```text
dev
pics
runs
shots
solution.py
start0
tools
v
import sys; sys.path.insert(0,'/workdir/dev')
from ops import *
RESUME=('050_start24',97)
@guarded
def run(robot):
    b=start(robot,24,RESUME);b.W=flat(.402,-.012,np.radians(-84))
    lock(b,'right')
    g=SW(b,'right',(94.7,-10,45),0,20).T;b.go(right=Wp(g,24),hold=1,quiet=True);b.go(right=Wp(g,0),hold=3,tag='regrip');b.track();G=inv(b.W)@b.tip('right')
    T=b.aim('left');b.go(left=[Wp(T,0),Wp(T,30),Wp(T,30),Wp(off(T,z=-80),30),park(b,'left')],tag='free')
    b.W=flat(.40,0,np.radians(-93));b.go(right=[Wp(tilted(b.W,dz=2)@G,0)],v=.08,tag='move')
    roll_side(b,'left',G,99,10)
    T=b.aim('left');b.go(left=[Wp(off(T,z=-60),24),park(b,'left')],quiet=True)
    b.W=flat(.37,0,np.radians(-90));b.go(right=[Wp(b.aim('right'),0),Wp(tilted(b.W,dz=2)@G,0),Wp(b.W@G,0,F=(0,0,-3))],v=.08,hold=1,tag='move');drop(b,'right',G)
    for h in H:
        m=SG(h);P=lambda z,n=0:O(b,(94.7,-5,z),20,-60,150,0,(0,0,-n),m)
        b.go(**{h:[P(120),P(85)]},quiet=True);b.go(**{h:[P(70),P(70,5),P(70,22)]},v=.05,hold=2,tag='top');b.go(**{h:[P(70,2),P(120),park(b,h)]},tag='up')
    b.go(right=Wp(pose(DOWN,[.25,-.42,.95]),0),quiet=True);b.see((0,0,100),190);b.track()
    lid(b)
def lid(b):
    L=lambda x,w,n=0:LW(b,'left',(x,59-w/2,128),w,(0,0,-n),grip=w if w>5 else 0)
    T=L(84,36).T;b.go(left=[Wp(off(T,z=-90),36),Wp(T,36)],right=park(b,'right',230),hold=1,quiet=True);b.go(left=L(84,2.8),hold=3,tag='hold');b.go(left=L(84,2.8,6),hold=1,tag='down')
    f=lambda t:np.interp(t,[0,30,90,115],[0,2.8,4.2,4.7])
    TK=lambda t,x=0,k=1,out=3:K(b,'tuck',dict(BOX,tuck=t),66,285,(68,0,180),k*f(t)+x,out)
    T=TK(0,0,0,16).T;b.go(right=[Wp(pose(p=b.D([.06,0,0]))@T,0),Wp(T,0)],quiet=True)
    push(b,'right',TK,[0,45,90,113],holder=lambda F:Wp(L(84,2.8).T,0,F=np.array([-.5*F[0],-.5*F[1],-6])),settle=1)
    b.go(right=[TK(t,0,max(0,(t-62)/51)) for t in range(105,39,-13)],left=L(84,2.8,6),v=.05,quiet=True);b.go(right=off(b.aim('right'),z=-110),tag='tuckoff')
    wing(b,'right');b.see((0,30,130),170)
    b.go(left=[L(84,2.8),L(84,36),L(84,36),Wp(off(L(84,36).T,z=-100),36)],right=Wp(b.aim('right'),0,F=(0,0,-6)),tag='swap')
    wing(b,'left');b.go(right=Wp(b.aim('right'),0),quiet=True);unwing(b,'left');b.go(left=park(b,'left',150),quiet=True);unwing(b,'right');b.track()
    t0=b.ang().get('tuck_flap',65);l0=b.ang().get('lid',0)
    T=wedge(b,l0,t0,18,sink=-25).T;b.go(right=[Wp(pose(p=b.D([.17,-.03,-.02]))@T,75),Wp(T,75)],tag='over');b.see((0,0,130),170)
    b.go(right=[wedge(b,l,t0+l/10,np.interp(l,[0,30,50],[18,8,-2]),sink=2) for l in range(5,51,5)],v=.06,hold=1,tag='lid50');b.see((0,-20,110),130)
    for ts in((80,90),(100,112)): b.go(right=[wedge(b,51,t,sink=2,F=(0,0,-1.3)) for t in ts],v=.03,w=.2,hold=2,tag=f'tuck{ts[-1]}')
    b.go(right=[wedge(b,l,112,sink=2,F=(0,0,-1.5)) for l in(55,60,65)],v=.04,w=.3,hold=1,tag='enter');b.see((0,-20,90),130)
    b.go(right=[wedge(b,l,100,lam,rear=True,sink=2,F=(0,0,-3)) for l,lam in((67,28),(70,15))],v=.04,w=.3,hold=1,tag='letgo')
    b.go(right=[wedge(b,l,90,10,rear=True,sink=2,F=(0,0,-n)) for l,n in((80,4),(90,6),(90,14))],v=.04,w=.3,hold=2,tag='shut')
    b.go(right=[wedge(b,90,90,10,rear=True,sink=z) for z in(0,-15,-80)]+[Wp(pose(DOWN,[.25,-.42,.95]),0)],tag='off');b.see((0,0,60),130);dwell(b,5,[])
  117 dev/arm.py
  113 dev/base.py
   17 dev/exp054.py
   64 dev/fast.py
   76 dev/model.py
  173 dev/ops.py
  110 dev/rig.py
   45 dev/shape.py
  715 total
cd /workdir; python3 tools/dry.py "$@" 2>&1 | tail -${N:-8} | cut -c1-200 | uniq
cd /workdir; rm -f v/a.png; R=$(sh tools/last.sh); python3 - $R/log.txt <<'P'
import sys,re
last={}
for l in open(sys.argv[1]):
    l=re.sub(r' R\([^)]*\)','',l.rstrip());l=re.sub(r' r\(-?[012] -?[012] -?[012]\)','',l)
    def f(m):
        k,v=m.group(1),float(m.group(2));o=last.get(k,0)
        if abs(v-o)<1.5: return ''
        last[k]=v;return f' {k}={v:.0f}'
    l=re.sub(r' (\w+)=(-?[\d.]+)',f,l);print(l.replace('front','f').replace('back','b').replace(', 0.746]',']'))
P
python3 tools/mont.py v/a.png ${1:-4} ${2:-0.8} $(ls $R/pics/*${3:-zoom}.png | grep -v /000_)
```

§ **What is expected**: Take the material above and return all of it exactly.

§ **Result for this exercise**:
```text
dev
pics
runs
shots
solution.py
start0
tools
v
import sys; sys.path.insert(0,'/workdir/dev')
from ops import *
RESUME=('050_start24',97)
@guarded
def run(robot):
    b=start(robot,24,RESUME);b.W=flat(.402,-.012,np.radians(-84))
    lock(b,'right')
    g=SW(b,'right',(94.7,-10,45),0,20).T;b.go(right=Wp(g,24),hold=1,quiet=True);b.go(right=Wp(g,0),hold=3,tag='regrip');b.track();G=inv(b.W)@b.tip('right')
    T=b.aim('left');b.go(left=[Wp(T,0),Wp(T,30),Wp(T,30),Wp(off(T,z=-80),30),park(b,'left')],tag='free')
    b.W=flat(.40,0,np.radians(-93));b.go(right=[Wp(tilted(b.W,dz=2)@G,0)],v=.08,tag='move')
    roll_side(b,'left',G,99,10)
    T=b.aim('left');b.go(left=[Wp(off(T,z=-60),24),park(b,'left')],quiet=True)
    b.W=flat(.37,0,np.radians(-90));b.go(right=[Wp(b.aim('right'),0),Wp(tilted(b.W,dz=2)@G,0),Wp(b.W@G,0,F=(0,0,-3))],v=.08,hold=1,tag='move');drop(b,'right',G)
    for h in H:
        m=SG(h);P=lambda z,n=0:O(b,(94.7,-5,z),20,-60,150,0,(0,0,-n),m)
        b.go(**{h:[P(120),P(85)]},quiet=True);b.go(**{h:[P(70),P(70,5),P(70,22)]},v=.05,hold=2,tag='top');b.go(**{h:[P(70,2),P(120),park(b,h)]},tag='up')
    b.go(right=Wp(pose(DOWN,[.25,-.42,.95]),0),quiet=True);b.see((0,0,100),190);b.track()
    lid(b)
def lid(b):
    L=lambda x,w,n=0:LW(b,'left',(x,59-w/2,128),w,(0,0,-n),grip=w if w>5 else 0)
    T=L(84,36).T;b.go(left=[Wp(off(T,z=-90),36),Wp(T,36)],right=park(b,'right',230),hold=1,quiet=True);b.go(left=L(84,2.8),hold=3,tag='hold');b.go(left=L(84,2.8,6),hold=1,tag='down')
    f=lambda t:np.interp(t,[0,30,90,115],[0,2.8,4.2,4.7])
    TK=lambda t,x=0,k=1,out=3:K(b,'tuck',dict(BOX,tuck=t),66,285,(68,0,180),k*f(t)+x,out)
    T=TK(0,0,0,16).T;b.go(right=[Wp(pose(p=b.D([.06,0,0]))@T,0),Wp(T,0)],quiet=True)
    push(b,'right',TK,[0,45,90,113],holder=lambda F:Wp(L(84,2.8).T,0,F=np.array([-.5*F[0],-.5*F[1],-6])),settle=1)
    b.go(right=[TK(t,0,max(0,(t-62)/51)) for t in range(105,39,-13)],left=L(84,2.8,6),v=.05,quiet=True);b.go(right=off(b.aim('right'),z=-110),tag='tuckoff')
    wing(b,'right');b.see((0,30,130),170)
    b.go(left=[L(84,2.8),L(84,36),L(84,36),Wp(off(L(84,36).T,z=-100),36)],right=Wp(b.aim('right'),0,F=(0,0,-6)),tag='swap')
    wing(b,'left');b.go(right=Wp(b.aim('right'),0),quiet=True);unwing(b,'left');b.go(left=park(b,'left',150),quiet=True);unwing(b,'right');b.track()
    t0=b.ang().get('tuck_flap',65);l0=b.ang().get('lid',0)
    T=wedge(b,l0,t0,18,sink=-25).T;b.go(right=[Wp(pose(p=b.D([.17,-.03,-.02]))@T,75),Wp(T,75)],tag='over');b.see((0,0,130),170)
    b.go(right=[wedge(b,l,t0+l/10,np.interp(l,[0,30,50],[18,8,-2]),sink=2) for l in range(5,51,5)],v=.06,hold=1,tag='lid50');b.see((0,-20,110),130)
    for ts in((80,90),(100,112)): b.go(right=[wedge(b,51,t,sink=2,F=(0,0,-1.3)) for t in ts],v=.03,w=.2,hold=2,tag=f'tuck{ts[-1]}')
    b.go(right=[wedge(b,l,112,sink=2,F=(0,0,-1.5)) for l in(55,60,65)],v=.04,w=.3,hold=1,tag='enter');b.see((0,-20,90),130)
    b.go(right=[wedge(b,l,100,lam,rear=True,sink=2,F=(0,0,-3)) for l,lam in((67,28),(70,15))],v=.04,w=.3,hold=1,tag='letgo')
    b.go(right=[wedge(b,l,90,10,rear=True,sink=2,F=(0,0,-n)) for l,n in((80,4),(90,6),(90,14))],v=.04,w=.3,hold=2,tag='shut')
    b.go(right=[wedge(b,90,90,10,rear=True,sink=z) for z in(0,-15,-80)]+[Wp(pose(DOWN,[.25,-.42,.95]),0)],tag='off');b.see((0,0,60),130);dwell(b,5,[])
  117 dev/arm.py
  113 dev/base.py
   17 dev/exp054.py
   64 dev/fast.py
   76 dev/model.py
  173 dev/ops.py
  110 dev/rig.py
   45 dev/shape.py
  715 total
cd /workdir; python3 tools/dry.py "$@" 2>&1 | tail -${N:-8} | cut -c1-200 | uniq
cd /workdir; rm -f v/a.png; R=$(sh tools/last.sh); python3 - $R/log.txt <<'P'
import sys,re
last={}
for l in open(sys.argv[1]):
    l=re.sub(r' R\([^)]*\)','',l.rstrip());l=re.sub(r' r\(-?[012] -?[012] -?[012]\)','',l)
    def f(m):
        k,v=m.group(1),float(m.group(2));o=last.get(k,0)
        if abs(v-o)<1.5: return ''
        last[k]=v;return f' {k}={v:.0f}'
    l=re.sub(r' (\w+)=(-?[\d.]+)',f,l);print(l.replace('front','f').replace('back','b').replace(', 0.746]',']'))
P
python3 tools/mont.py v/a.png ${1:-4} ${2:-0.8} $(ls $R/pics/*${3:-zoom}.png | grep -v /000_)
```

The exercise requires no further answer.